09. Andai Aku Menyukaimu

18.5K 2K 250
                                    


09. Andai Aku Menyukaimu

***

Tommy menyetir mobilnya dengan kecepatan sedang di tengah turunnya hujan. Jalanan kota malam sedikit padat, namun Tommy masih tetap sabar untuk sampai tujuan. Ia memarkirkan mobilnya di parkiran kelab yang tidak terlalu sering ia datangi. Dengan pakaian serba hitamnya ia berjalan memasuki kelab itu dan mencari teman-temannya. Musik berdentum keras membuat beberapa orang menari dengan santai bersama kelompok-kelompoknya. Setelah menemukan teman-temannya, ia menghampiri salah satu meja di sudut yang terdapat dua orang cewek dan tiga cowok.

"Hey, Bro. Lama juga datengnya," sapa salah satu cowok kepada Tommy.

"Iya, hujan. Biasalah agak macet," balas Tommy dengan kekehan kecil.

"Hey, Tom. Sini duduk." Cewek yang tadi mengirim pesan ke Tommy kini menatapnya dan menepuk sebelahnya, bermaksud untuk menyuruh Tommy duduk di sebelahnya.

"Udah dari tadi di sini?" tanya Tommy yang sudah duduk di sebelah Friska.

"Baru sejam, lah," balas Friska. "Lo lagi senggang, ya? Biasa juga gue ajak ketemuan lo nggak bisa."

"Iya, lagi nggak ngapa-ngapain, sih. Kalo gue nggak bisa ketemu lo itu karena gue ada jadwal kumpul sama anak Fatal."

Friska menganggukan kepalanya mengerti. "Mau minum?" tanyanya.

Tommy melihat gelas berisi alkohol. Biasanya ia akan minum, tapi entah mengapa malam ini ia tidak ingin. Seperti ada sesuatu yang menghambatnya untuk melakukan hal yang biasa ia senangi. Dengan ramah Tommy menolak tawaran gadis itu.

"Nggak deh untuk malam ini."

Friska mengernyitkan keningnya karena Tommy terasa aneh malam ini. "Biasanya lo ngerokok, nggak ngerokok lagi?" tanyanya.

"Masih."

Tommy mengedarkan pandangannya. Ia merasa hampa, tidak ada hal bagus yang bisa dilakukannya di tempat ini. Namun, kebisingan di kelab cukup menghibur dirinya yang kesepian dan penat karena aturan dari ayahnya.
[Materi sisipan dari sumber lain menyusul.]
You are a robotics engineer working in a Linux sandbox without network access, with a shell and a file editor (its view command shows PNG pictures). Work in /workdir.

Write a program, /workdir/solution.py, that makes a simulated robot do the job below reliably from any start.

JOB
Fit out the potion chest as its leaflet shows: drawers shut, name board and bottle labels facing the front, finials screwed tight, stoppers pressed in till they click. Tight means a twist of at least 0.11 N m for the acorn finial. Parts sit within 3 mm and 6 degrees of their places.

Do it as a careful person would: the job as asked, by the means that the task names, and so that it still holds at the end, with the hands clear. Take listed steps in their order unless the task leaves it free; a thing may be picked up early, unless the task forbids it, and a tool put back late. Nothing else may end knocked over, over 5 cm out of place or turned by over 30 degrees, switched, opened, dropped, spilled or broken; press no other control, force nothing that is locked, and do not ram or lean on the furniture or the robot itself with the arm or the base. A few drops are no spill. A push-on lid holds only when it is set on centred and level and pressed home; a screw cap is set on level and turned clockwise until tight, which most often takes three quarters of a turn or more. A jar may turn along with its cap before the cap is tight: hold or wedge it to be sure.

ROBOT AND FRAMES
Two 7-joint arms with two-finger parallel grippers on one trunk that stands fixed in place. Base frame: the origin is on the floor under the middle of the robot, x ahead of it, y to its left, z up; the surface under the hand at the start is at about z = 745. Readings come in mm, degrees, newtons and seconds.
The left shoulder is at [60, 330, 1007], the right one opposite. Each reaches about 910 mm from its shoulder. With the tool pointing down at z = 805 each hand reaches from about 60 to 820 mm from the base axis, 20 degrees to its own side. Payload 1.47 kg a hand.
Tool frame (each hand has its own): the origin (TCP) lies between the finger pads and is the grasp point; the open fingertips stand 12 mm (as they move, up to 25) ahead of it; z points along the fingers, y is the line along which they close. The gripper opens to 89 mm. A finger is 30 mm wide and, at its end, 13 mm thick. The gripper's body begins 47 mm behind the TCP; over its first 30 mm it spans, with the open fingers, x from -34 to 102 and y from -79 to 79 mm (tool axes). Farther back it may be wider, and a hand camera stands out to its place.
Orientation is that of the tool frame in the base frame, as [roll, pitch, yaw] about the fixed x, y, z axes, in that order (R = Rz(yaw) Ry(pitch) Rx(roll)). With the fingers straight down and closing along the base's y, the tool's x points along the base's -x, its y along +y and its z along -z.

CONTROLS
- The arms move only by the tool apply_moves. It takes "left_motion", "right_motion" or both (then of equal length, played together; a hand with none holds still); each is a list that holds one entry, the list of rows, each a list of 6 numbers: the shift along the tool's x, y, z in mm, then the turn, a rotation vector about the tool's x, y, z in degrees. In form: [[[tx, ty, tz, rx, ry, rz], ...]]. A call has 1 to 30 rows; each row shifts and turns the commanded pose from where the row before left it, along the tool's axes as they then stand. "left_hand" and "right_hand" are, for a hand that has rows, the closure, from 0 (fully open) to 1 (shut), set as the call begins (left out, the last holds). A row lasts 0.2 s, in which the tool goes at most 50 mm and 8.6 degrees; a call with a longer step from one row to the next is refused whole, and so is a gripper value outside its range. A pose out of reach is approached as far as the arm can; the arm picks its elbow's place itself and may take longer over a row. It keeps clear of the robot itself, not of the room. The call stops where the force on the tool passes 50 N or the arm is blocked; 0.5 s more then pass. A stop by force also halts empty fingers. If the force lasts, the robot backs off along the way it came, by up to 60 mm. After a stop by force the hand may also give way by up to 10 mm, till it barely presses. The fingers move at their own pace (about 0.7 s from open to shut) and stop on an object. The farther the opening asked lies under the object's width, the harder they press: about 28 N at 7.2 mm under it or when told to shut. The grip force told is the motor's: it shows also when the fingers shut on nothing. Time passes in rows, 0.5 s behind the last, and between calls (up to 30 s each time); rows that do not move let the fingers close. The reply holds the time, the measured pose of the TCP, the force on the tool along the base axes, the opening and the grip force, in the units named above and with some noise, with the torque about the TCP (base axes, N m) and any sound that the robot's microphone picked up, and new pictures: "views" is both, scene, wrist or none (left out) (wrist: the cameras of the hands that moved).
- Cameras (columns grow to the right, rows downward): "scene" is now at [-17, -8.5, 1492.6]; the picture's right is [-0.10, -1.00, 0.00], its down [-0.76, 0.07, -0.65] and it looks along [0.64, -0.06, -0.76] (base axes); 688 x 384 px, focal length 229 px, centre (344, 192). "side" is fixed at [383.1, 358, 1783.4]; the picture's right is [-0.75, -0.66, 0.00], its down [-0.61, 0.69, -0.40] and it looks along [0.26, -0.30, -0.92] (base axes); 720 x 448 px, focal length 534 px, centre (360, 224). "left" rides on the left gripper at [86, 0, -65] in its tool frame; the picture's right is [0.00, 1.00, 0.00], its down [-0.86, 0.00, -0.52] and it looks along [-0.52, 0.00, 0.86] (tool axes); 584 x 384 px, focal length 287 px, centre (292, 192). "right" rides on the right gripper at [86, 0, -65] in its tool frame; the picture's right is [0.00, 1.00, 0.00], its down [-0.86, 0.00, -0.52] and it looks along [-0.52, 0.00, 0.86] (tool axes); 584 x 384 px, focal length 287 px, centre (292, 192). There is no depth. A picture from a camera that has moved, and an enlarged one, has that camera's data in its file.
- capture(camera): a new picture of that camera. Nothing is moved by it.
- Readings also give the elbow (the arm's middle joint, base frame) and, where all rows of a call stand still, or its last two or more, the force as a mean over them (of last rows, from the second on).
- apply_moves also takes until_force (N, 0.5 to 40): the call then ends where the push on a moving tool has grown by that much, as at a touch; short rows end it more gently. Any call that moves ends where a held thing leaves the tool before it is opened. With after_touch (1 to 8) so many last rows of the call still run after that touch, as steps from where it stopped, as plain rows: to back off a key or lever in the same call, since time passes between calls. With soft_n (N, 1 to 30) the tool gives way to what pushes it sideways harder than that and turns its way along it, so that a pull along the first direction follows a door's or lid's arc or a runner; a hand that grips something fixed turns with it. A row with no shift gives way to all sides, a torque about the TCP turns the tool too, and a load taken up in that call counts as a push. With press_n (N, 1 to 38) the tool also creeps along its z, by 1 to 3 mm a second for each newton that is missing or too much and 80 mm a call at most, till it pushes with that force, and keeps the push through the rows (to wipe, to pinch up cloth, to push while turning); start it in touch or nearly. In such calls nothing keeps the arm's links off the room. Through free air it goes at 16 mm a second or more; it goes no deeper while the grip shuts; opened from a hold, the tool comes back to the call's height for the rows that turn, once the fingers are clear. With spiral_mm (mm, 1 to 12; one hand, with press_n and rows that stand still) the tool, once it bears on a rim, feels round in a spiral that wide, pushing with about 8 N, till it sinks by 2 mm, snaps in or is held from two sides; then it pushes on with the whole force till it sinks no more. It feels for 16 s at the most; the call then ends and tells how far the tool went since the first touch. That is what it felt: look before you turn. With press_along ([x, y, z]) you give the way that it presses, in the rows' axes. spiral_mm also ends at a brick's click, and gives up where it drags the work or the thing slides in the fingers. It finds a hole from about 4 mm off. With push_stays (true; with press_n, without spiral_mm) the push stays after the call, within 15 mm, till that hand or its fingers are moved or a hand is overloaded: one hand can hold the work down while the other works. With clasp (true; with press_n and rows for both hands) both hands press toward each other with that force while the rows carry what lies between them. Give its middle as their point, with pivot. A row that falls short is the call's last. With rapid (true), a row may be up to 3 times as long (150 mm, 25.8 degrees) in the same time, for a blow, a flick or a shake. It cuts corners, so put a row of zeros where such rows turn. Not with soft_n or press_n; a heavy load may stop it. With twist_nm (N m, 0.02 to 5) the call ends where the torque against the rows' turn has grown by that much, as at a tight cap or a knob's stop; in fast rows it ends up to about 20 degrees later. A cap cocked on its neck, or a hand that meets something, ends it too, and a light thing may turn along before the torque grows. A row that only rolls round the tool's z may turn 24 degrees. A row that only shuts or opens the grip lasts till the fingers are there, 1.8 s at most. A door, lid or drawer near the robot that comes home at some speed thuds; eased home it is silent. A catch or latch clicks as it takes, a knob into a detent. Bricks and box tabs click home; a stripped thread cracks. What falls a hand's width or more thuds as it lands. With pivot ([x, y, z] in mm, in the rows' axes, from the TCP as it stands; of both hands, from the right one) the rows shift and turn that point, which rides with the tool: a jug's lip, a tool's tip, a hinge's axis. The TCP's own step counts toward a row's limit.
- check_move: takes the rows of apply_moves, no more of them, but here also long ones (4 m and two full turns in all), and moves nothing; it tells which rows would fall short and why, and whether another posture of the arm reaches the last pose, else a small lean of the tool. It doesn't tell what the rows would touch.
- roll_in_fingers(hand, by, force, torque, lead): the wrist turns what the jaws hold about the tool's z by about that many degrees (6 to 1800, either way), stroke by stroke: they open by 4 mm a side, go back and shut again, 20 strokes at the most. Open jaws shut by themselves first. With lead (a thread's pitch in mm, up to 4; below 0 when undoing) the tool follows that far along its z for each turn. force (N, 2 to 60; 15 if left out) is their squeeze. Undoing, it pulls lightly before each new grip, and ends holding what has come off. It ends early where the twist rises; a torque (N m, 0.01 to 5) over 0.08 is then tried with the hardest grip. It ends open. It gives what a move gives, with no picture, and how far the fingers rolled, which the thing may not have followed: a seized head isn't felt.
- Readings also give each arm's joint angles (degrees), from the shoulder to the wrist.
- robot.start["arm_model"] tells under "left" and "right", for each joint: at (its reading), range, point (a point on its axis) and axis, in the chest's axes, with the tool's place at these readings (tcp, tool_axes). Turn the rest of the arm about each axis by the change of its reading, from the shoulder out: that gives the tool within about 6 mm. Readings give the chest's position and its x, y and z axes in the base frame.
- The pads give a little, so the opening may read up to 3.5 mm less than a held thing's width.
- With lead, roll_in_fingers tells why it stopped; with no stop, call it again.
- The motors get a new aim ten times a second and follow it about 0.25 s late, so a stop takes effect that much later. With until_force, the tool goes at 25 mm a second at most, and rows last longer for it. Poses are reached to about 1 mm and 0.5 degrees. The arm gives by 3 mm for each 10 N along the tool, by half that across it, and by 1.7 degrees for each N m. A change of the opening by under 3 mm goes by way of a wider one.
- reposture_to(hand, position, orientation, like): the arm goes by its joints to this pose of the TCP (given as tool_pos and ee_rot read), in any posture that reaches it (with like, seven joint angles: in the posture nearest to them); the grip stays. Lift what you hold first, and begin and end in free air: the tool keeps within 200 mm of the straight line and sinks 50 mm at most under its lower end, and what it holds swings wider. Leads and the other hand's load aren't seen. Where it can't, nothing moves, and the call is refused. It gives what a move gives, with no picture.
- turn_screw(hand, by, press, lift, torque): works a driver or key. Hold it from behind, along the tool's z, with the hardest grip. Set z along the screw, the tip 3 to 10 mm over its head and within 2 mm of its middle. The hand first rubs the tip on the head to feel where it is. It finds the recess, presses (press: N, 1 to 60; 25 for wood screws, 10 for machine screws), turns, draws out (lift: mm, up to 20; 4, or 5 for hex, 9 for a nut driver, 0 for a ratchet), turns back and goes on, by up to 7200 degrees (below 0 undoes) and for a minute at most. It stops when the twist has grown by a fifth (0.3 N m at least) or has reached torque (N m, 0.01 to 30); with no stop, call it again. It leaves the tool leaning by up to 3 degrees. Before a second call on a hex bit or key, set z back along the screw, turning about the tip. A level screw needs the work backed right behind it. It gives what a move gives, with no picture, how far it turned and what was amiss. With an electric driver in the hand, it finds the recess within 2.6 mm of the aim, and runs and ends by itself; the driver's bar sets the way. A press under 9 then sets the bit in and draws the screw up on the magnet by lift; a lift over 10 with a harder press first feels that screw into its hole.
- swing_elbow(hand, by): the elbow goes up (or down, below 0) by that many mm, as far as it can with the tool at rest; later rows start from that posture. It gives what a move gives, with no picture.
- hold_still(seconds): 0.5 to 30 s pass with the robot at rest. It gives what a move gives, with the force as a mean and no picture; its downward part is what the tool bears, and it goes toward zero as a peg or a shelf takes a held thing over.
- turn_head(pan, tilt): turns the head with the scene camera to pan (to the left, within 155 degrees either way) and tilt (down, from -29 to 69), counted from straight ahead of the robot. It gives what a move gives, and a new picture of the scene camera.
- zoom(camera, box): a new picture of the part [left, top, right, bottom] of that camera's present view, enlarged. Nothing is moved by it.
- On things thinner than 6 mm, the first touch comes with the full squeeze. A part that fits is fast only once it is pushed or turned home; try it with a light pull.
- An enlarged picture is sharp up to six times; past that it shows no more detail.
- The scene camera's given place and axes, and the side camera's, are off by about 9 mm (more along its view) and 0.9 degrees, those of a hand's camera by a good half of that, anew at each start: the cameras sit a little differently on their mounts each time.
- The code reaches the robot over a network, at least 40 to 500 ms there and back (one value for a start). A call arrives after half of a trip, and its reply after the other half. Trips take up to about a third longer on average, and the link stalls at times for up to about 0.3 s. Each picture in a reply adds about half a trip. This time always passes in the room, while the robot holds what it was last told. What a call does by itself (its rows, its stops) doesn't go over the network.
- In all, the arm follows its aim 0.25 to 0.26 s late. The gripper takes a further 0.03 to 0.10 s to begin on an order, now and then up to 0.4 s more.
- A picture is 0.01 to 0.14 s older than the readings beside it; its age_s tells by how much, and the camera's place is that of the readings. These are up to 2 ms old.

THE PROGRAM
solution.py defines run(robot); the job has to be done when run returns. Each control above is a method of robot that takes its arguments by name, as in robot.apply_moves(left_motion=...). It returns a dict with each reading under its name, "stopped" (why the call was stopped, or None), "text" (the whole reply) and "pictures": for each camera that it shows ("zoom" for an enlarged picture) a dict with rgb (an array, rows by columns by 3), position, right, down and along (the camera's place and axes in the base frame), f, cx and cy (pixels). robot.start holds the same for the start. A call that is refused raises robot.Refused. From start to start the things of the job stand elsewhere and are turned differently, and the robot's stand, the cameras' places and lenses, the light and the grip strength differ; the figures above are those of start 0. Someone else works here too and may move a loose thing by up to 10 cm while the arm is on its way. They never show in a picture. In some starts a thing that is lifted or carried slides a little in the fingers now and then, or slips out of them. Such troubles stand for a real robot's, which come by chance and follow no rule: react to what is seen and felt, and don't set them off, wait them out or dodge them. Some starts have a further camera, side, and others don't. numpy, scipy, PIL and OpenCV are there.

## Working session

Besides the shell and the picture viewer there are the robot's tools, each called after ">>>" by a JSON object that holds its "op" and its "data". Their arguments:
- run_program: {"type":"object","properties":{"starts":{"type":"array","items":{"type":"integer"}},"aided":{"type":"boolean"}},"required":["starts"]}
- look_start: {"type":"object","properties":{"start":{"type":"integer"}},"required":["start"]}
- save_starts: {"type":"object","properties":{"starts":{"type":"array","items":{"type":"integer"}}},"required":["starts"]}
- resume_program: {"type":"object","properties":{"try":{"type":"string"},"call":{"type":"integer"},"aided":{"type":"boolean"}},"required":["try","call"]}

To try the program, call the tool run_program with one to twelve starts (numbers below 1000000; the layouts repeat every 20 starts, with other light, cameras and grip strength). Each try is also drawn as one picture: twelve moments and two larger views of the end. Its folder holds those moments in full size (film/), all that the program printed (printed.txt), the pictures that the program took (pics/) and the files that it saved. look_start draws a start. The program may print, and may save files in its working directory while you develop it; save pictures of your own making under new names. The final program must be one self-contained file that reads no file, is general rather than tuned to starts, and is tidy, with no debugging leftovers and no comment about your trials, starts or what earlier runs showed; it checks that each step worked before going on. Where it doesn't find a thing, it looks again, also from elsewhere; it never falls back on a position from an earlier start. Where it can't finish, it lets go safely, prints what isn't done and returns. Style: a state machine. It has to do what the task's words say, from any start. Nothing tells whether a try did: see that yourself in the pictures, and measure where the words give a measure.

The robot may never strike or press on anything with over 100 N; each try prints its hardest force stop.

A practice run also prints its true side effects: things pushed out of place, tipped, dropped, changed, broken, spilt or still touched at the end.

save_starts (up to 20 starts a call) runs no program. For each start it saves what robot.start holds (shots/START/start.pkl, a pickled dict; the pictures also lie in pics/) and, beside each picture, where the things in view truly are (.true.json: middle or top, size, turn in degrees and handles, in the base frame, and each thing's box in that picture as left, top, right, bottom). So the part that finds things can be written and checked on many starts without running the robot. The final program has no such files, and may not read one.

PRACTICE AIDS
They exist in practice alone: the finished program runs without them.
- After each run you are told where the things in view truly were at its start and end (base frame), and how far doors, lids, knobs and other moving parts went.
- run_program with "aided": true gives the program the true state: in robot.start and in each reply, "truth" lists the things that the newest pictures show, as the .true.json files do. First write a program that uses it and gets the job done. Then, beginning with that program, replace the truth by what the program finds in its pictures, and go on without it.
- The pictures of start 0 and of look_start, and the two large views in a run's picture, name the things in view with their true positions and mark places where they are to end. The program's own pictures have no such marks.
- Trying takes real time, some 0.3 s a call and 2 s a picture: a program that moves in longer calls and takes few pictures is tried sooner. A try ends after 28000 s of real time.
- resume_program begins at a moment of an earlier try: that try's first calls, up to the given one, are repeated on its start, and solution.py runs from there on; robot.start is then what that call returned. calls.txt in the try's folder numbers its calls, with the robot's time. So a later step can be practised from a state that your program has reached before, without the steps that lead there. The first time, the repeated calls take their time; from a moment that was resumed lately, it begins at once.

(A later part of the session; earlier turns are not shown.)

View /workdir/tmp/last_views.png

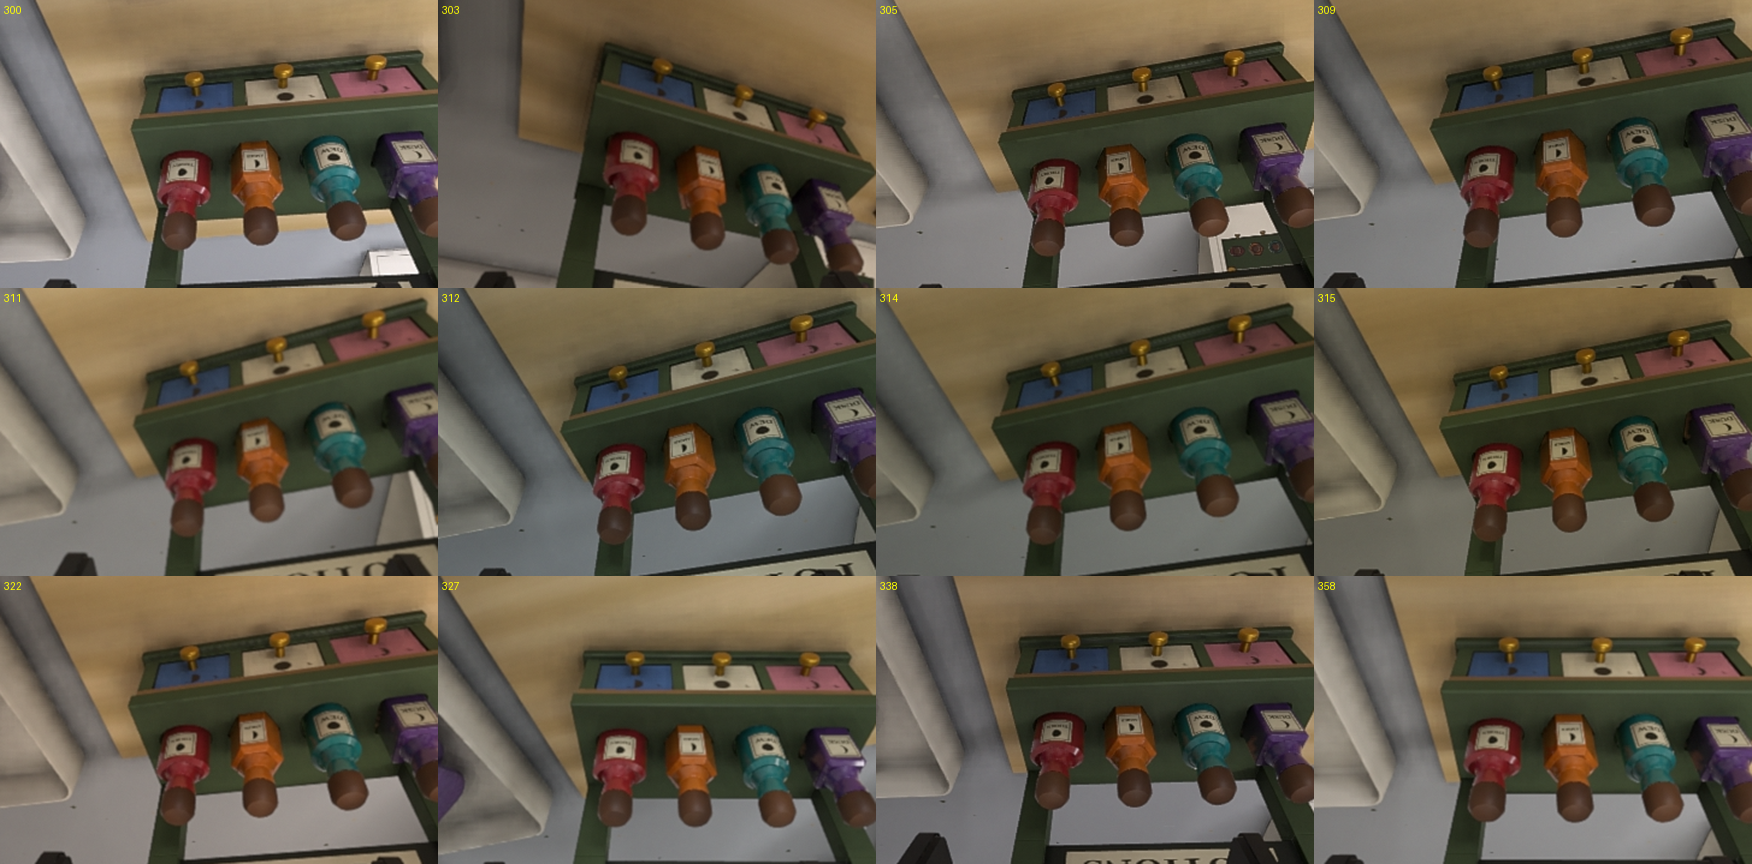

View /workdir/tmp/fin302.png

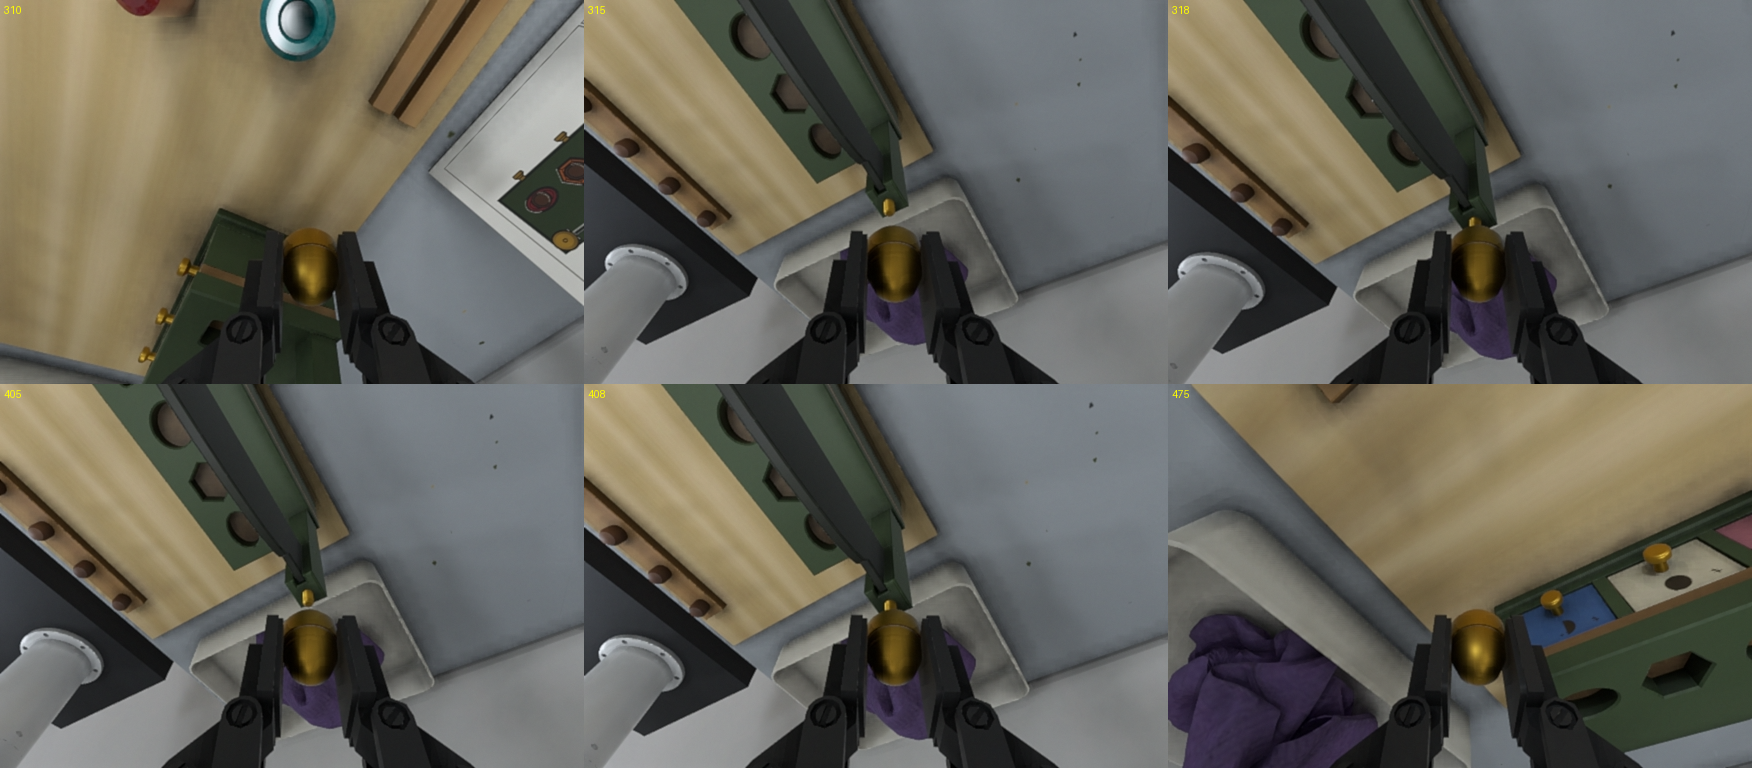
Merasa rambutnya seperti ada yang menyentuh, sontak Tommy menoleh ke Friska yang ternyata sedang memainkan rambut pirangnya. Tangan Friska ditepis pelan membuat gadis itu terkejut sekaligus bingung.

"Sorry, gue nggak suka rambut gue disentuh orang." Tommy berujar menatap Friska lalu menoleh ke depan lagi.

"Oh, sorry, Tom. Gue nggak tahu." Friska membalas ragu dan Tommy hanya diam tanpa mengubris.

Ia merasa aneh dengan dirinya. Yang dapat menyentuh rambutnya biasa hanyalah orangtuanya dan tukang potong rambut langganannya. Teman-temannya saja tidak ia biarkan untuk menyentuh rambutnya. Namun, ia teringat kala di mana Ellen pernah menyentuh rambutnya bahkan menyisirnya untuk merapikan. Ia tersenyum kecil, bukan karena mengingat kejadian itu namun karena tanpa sadar ia telah mengizinkan orang baru untuk menyentuh rambutnya.

Tommy melirik arloji hitam di pergelangan kirinya. Sudah pukul 21.05 malam. Ia berpikir akan pulang satu jam lagi. Bosan. Itulah yang ia rasakan jika tidak Fatal bersamanya. Kini pandangannya melihat ke arah bar kecil sebelah kiri. Kedua matanya berusaha melihat dengan jelas seseorang yang sepertinya ia kenal. Bukan, sepertinya melainkan ia memang mengenalnya.

Tanpa diduga, orang yang ia tatap kini menatapnya dengan tatapan terkejut. Tommy tak melepaskan pandangannya dari gadis yang kini melihatnya. Teman gadis itu menunjuk ke arah di mana Tommy duduk dan keduanya melangkah mendekati.

"Tom, lo di sini juga? Wah, kebetulan banget." Teman Ellen menyapa antusias.

Ellen hanya melihat Tommy dengan diam, tak lupa juga ia menatap gadis yang duduk di sebelah Tommy dengan sebelah tangan di bahu cowok itu. Tampak dekat.